ESTRADA DE FERRO ILHÉUS – CONQUISTA
Desde o tempo do império o poder público estadual já tinha a intenção de construir uma estrada de ferro na região. Em 1892, no tempo do Encilhamento*, o governo do Estado fez um projeto ligando as cidades de Ilhéus a Canavieiras, projeto este que não obteve sucesso.
Em 1899, o governo do Estado fez concessão pelo prazo de 50 anos da Estrada de Ferro de Ilhéus a Conquista aos engenheiros Frederic William Cox e a José Correia de Lacerda, com o prazo de um ano para ser começada a construção, novamente não se concretizando o projeto.
Em 1904, tendo sido concluído os estudos definitivos da construção da ferrovia, o governo do Estado, na administração de Severino Vieira, concedeu a Bento Berilo de Oliveira a concessão para construir a referida ferrovia, não conseguindo iniciar o projeto, Bento Berilo de Oliveira concedeu a concessão à firma Oliveira, Carvalho & Companhia em 1905, dois anos depois houve um aditamento ao contrato.
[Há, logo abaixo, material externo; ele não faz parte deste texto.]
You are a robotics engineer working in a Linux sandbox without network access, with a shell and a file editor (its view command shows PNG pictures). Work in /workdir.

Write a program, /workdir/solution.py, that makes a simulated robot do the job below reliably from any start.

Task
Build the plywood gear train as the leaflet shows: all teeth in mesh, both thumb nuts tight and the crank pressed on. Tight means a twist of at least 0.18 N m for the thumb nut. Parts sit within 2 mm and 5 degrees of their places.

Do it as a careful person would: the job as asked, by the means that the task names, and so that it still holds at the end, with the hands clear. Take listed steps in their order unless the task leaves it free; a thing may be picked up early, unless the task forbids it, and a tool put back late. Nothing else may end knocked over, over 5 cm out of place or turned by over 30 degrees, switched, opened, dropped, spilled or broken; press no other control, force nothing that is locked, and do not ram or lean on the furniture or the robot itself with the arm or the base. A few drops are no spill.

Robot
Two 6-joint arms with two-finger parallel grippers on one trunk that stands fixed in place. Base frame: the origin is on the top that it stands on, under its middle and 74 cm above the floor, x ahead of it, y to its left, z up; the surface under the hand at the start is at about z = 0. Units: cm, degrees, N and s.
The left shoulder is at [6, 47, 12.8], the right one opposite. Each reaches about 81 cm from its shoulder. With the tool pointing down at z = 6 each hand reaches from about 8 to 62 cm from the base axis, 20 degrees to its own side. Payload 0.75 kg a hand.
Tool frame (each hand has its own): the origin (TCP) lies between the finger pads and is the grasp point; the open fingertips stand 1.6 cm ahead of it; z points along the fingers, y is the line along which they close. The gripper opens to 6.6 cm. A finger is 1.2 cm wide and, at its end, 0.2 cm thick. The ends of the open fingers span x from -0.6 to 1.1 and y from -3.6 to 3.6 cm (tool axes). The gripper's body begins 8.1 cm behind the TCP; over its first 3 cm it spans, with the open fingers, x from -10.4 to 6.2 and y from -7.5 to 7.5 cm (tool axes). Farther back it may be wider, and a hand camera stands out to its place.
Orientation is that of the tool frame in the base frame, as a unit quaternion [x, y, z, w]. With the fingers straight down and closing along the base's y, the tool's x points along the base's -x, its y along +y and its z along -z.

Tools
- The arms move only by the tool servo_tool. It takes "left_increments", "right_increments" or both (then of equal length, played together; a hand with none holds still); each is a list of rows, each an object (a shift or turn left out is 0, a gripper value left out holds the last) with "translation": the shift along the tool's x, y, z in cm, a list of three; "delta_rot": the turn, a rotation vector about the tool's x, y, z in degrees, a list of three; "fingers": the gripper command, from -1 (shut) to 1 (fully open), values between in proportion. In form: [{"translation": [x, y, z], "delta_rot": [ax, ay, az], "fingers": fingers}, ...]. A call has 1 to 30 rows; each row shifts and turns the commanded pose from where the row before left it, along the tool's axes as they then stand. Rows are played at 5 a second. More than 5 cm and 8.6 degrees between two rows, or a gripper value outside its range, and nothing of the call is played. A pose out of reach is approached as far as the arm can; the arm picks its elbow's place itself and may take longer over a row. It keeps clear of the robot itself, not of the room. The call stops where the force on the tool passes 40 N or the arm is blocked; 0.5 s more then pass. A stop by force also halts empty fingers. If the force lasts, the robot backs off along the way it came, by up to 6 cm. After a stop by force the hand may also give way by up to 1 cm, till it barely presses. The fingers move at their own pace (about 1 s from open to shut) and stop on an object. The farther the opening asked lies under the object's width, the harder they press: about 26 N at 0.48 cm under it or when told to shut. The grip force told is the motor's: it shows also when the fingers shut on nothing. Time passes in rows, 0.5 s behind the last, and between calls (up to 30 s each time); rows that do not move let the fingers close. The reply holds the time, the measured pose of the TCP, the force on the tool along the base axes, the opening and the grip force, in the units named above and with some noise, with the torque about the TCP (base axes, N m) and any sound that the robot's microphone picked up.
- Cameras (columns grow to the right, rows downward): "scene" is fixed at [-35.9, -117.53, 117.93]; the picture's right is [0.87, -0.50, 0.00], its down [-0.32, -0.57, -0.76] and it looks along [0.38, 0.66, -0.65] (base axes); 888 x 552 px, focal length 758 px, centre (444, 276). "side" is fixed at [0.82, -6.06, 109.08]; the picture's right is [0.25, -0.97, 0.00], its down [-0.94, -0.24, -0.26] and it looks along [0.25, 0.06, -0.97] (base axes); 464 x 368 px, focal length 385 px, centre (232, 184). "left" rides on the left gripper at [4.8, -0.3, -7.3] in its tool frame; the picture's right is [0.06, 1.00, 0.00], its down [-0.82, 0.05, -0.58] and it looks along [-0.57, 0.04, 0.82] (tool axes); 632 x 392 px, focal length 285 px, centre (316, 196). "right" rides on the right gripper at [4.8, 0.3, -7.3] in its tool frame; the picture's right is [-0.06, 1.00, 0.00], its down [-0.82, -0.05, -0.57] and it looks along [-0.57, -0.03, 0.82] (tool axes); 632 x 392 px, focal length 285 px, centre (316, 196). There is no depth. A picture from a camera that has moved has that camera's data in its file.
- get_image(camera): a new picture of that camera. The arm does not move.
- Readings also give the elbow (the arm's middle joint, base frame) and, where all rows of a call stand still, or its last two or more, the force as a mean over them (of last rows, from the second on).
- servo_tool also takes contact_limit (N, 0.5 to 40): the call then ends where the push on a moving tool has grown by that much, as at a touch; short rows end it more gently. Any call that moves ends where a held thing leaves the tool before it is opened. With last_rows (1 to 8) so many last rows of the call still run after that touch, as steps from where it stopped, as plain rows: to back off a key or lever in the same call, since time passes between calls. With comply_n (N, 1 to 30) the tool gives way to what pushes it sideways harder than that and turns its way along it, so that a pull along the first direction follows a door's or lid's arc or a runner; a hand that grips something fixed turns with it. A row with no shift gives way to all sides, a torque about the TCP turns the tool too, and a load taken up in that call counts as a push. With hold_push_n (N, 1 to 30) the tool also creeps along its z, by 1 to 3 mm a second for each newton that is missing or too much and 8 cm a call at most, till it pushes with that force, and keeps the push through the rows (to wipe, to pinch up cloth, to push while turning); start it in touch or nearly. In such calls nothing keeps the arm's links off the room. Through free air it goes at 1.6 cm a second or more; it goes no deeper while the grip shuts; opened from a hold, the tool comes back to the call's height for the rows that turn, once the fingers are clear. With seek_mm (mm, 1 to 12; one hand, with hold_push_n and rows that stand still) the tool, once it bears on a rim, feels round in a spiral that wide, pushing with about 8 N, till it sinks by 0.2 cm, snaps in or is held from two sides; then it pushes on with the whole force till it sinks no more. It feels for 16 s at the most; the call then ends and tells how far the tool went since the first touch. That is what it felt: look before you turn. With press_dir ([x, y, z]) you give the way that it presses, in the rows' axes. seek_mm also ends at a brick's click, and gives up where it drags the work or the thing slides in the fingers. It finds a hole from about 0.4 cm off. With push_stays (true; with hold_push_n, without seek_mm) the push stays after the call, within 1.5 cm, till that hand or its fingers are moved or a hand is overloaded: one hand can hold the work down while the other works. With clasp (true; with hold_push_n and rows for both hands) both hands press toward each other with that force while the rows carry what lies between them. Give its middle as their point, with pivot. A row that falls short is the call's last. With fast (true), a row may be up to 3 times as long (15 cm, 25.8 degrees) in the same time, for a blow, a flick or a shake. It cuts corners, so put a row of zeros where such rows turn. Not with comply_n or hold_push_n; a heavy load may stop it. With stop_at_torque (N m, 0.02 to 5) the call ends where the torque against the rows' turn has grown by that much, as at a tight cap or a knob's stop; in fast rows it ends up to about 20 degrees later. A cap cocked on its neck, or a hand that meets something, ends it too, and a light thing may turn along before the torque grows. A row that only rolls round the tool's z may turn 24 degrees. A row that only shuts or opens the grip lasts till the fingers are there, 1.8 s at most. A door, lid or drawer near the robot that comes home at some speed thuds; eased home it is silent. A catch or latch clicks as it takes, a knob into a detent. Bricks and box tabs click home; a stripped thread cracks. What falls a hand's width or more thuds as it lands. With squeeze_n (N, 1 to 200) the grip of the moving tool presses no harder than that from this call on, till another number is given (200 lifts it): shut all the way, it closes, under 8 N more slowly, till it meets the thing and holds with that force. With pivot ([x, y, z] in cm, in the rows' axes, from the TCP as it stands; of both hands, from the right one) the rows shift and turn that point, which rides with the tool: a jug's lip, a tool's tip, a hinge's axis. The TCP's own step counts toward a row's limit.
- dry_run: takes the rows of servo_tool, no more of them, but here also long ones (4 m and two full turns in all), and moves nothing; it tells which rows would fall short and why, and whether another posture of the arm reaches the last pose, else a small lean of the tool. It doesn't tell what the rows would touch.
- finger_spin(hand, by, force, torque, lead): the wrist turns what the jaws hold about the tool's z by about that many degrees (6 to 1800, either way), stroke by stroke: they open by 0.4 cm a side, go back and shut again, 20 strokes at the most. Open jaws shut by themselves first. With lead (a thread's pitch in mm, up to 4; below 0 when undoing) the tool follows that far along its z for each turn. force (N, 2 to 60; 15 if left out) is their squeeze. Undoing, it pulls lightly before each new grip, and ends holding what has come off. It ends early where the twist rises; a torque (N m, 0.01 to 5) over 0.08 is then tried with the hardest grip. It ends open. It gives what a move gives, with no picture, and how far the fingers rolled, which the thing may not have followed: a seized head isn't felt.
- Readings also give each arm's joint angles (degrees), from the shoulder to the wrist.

Em 1909 foram transferidos os direitos da concessão à firma inglesa The State of Bahia South Westem Railway Company Limited, que enviou o engenheiro Francis Reginald Hull para ser o seu Superintendente Geral.
Em 1913, foi inaugurado o primeiro trecho da linha com extensão de 59 km até Itabuna, trecho este que já estava sendo usado desde 1911.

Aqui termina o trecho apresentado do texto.